March 4th, 2009 15:05 EST
Will The Real Leader Of The GOP Please Stand Up
President Barack Obama is the undisputed leader of the Democratic Party. His approval ratings are through the roof, and the only Democrat with the name recognition and the organization to challenge him in 2012 (Hillary Clinton) is safely ensconced in his administration. Obama can depend on the members of his party to follow his lead. We can expect Obama to work like a dervish in the next couple of years, he wants to sign as many bills into law while the Democrats still solidly control both houses of Congress.
But the Republicans don`t have a single person they can look to for leadership and guidance, that`s why they are always invoking the name of Ronald Reagan.
John McCain, the 2008 Republican presidential nominee was soundly defeated by Obama, and at 72 he`s too old to run again for president. McCain will be lucky to win reelection to the Senate, even the citizens of Arizona have turned against him.
Sarah Palin is frequently mentioned as a 2012 presidential hopeful, but her appeal is limited to the far right of the Republican party. Most mainstream GOP members don`t consider her as one of the leaders of their party.
Mike Huckabee is intelligent and charismatic, but you can`t win a national election when your base is limited to the South. The GOP needs a leader who has a national appeal, and Huckabee needs to work to extend his support beyond the evangelicals.
Bobby Jindal, the governor of Louisiana, is one of the rising stars of the opposition party, but his disastrous rebuttal to Obama`s address dimmed his star power. In that speech Jindal accomplished the seemingly impossible, he made Sarah Palin look like an intellectual. Republicans are too embarrassed to refer to Jindal as their leader.
Rudolph Giuliani may be "America`s Mayor", but he will never be the GOP`s leader, let alone President of the United States of America. His 9/11 glory has faded, and he is way too liberal for the GOP to regard him as one of their leaders.
The nominal head of the Republican Party is Michael Steele, the chairman of the Republican National Committee. Steele is responsible for overseeing the party`s campaigning and fundraising operations, and he will probably excel as a behind-the-scenes organizer. But Steele has all the charisma of a burned out light bulb, and he will fail miserably if he attempts to portray himself as the real leader of the GOP.
The Republicans are in a real quandary, they are in a desperate search for a statesman who can bring together the disparate factions of their party. The Democrats aren`t doing them a favor when they argue that Rush Limbaugh is the genuine boss of the GOP. The Dems would love to see the big fat blowhard regarded as the kingpin of the Republican Party, the more Rushbo bloviates the more reasoned and intelligent he makes Obama look.
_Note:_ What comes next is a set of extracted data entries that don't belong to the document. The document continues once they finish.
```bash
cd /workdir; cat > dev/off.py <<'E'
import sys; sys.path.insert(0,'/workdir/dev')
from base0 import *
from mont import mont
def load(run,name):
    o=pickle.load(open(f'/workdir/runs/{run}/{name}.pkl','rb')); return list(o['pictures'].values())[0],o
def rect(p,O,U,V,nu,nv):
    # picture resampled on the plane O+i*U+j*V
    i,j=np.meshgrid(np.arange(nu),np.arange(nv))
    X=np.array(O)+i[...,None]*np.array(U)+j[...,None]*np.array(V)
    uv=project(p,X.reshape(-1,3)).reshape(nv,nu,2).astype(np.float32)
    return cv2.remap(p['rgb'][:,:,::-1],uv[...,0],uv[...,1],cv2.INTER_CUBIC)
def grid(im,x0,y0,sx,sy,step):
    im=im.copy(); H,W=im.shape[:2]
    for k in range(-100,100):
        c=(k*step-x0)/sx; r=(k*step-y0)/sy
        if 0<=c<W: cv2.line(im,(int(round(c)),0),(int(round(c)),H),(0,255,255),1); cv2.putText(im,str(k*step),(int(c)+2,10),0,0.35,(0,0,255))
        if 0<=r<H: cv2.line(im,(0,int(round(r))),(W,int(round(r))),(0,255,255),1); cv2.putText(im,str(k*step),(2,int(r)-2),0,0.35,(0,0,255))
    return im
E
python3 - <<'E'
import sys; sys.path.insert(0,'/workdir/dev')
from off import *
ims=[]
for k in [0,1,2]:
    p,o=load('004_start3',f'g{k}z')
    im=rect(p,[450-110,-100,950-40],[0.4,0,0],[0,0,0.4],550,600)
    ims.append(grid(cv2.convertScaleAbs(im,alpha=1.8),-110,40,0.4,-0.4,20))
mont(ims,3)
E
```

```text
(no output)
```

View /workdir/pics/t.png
The Republicans are in such a sad state of affairs, that a case can be made that Limbaugh really is their top dog. Limbaugh`s army of dittoheads are ready at a moment`s notice to do their master`s bidding. If Rushbo orders them to send emails to Congress to protest a specific piece of legislation, in minutes senators and congressmen will be flooded with email.
Limbaugh is so powerful that few Republicans dare chastise him for his divisive and hateful speech. Recently Michael Steel described Limbaugh as "an entertainer" with an "incendiary" and "ugly style." Limbaugh responded by suggesting that Steele was "off to a shaky start" at the RNC. "I hope the RNC chairman will realize he`s not a talking head pundit, that he is supposed to be working on the grassroots and rebuilding it," Limbaugh said. Within hours of Limbaugh`s rebuke, Steel was on bended knee publicly apologizing to the rotund radio talk show host. Steele isn`t the only GOP coward who has criticized Limbaugh, and then promptly apologized.
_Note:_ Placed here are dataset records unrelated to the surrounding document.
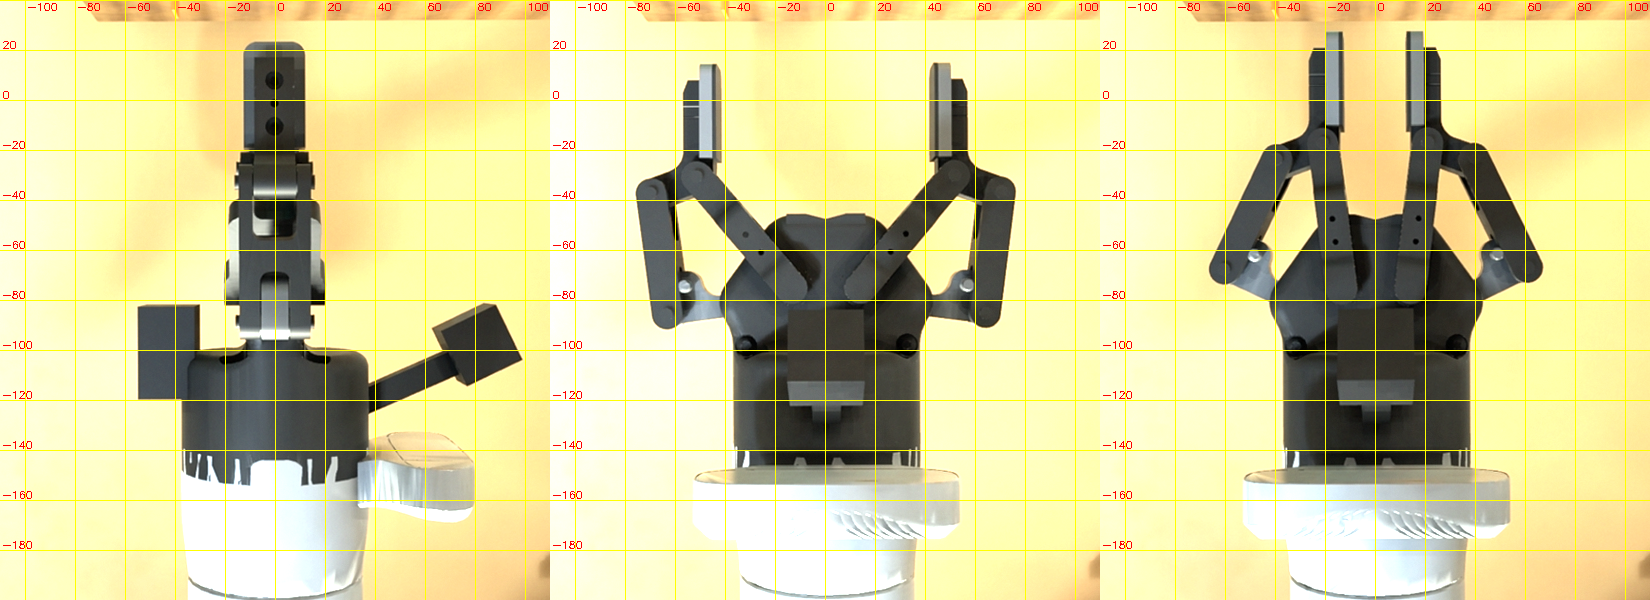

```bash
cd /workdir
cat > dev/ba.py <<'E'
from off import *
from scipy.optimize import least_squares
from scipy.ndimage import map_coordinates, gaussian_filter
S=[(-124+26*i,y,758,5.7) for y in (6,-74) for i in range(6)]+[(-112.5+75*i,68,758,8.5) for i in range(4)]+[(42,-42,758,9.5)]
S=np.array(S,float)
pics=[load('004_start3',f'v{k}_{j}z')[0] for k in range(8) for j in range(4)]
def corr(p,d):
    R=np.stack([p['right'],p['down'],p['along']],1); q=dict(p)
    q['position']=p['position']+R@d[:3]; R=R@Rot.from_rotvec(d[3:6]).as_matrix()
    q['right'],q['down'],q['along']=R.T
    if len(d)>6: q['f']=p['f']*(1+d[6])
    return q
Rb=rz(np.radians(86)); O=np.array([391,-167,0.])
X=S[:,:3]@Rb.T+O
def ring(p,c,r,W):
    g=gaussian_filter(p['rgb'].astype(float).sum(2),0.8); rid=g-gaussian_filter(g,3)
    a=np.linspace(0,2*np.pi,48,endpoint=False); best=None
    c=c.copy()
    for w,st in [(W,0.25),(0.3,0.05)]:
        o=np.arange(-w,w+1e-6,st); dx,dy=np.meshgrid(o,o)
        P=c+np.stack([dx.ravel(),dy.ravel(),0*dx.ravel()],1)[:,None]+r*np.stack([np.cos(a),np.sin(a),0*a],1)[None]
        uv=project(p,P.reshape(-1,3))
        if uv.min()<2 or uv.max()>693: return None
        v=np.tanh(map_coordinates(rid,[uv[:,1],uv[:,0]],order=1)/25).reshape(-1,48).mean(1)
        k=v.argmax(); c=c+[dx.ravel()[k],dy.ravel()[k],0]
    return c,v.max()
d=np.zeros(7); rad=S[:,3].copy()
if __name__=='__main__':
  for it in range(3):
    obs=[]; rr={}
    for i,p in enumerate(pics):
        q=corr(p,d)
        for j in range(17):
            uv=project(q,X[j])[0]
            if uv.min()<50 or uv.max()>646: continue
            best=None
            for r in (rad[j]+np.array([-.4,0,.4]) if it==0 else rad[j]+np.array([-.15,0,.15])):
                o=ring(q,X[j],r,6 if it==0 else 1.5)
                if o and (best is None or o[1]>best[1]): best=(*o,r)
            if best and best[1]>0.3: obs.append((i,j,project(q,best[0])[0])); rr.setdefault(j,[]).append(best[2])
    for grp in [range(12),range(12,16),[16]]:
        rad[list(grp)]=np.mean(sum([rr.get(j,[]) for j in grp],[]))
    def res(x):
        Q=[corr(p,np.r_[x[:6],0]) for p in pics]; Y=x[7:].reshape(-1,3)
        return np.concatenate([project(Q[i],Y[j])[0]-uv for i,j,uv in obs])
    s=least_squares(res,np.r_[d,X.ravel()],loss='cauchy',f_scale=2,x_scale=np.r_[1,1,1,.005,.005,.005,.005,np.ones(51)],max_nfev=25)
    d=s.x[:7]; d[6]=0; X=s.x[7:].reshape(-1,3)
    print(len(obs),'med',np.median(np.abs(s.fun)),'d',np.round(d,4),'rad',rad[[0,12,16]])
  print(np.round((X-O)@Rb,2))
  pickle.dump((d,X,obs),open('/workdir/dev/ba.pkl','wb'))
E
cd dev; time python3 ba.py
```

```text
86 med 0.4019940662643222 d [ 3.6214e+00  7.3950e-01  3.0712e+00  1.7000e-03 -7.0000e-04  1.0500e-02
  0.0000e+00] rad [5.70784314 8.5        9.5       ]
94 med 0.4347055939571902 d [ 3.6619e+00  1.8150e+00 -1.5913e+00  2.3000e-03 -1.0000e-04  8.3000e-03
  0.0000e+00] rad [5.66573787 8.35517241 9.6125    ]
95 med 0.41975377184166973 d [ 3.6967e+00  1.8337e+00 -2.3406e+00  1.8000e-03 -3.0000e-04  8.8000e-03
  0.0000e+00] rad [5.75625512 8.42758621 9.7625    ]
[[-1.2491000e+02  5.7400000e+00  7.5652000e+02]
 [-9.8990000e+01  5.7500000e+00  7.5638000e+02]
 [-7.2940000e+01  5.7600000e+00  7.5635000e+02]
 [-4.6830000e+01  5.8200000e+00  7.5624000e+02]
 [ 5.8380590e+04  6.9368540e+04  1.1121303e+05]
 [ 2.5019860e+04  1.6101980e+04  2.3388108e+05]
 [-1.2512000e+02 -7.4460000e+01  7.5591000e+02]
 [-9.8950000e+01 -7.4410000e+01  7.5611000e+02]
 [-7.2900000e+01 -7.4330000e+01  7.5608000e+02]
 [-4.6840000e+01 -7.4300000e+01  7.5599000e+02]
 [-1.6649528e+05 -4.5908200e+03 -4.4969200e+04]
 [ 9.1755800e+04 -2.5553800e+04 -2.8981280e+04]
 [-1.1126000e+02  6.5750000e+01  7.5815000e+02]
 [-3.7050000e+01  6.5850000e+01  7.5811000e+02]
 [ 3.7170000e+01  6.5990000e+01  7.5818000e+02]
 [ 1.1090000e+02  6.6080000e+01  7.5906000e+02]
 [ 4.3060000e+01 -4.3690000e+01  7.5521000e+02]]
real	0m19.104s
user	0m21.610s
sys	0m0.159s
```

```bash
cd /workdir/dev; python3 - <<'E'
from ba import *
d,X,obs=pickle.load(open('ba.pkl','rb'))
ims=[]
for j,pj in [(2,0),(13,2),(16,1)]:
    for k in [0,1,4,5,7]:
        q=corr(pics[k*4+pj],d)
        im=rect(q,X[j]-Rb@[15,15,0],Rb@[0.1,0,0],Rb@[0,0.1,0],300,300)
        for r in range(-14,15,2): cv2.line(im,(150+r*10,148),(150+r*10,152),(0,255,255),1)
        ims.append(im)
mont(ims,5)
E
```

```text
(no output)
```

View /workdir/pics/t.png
Limbaugh has too many skeletons in his closet to ever run for president, but he`s the real power in the GOP. The Republicans don`t have a prayer of mounting a serious challenge to Obama in 2012 if they can`t coalesce behind a leader who isn`t afraid of Limbaugh, and who can unite all sections of their party.
The Republicans need to forget about the halcyon days under Ronald Reagan, and hope that a Romney or a Crist will rise to the occasion. Even stalwart liberals should agree that it`s best for our democracy if one party doesn`t dominate the political process.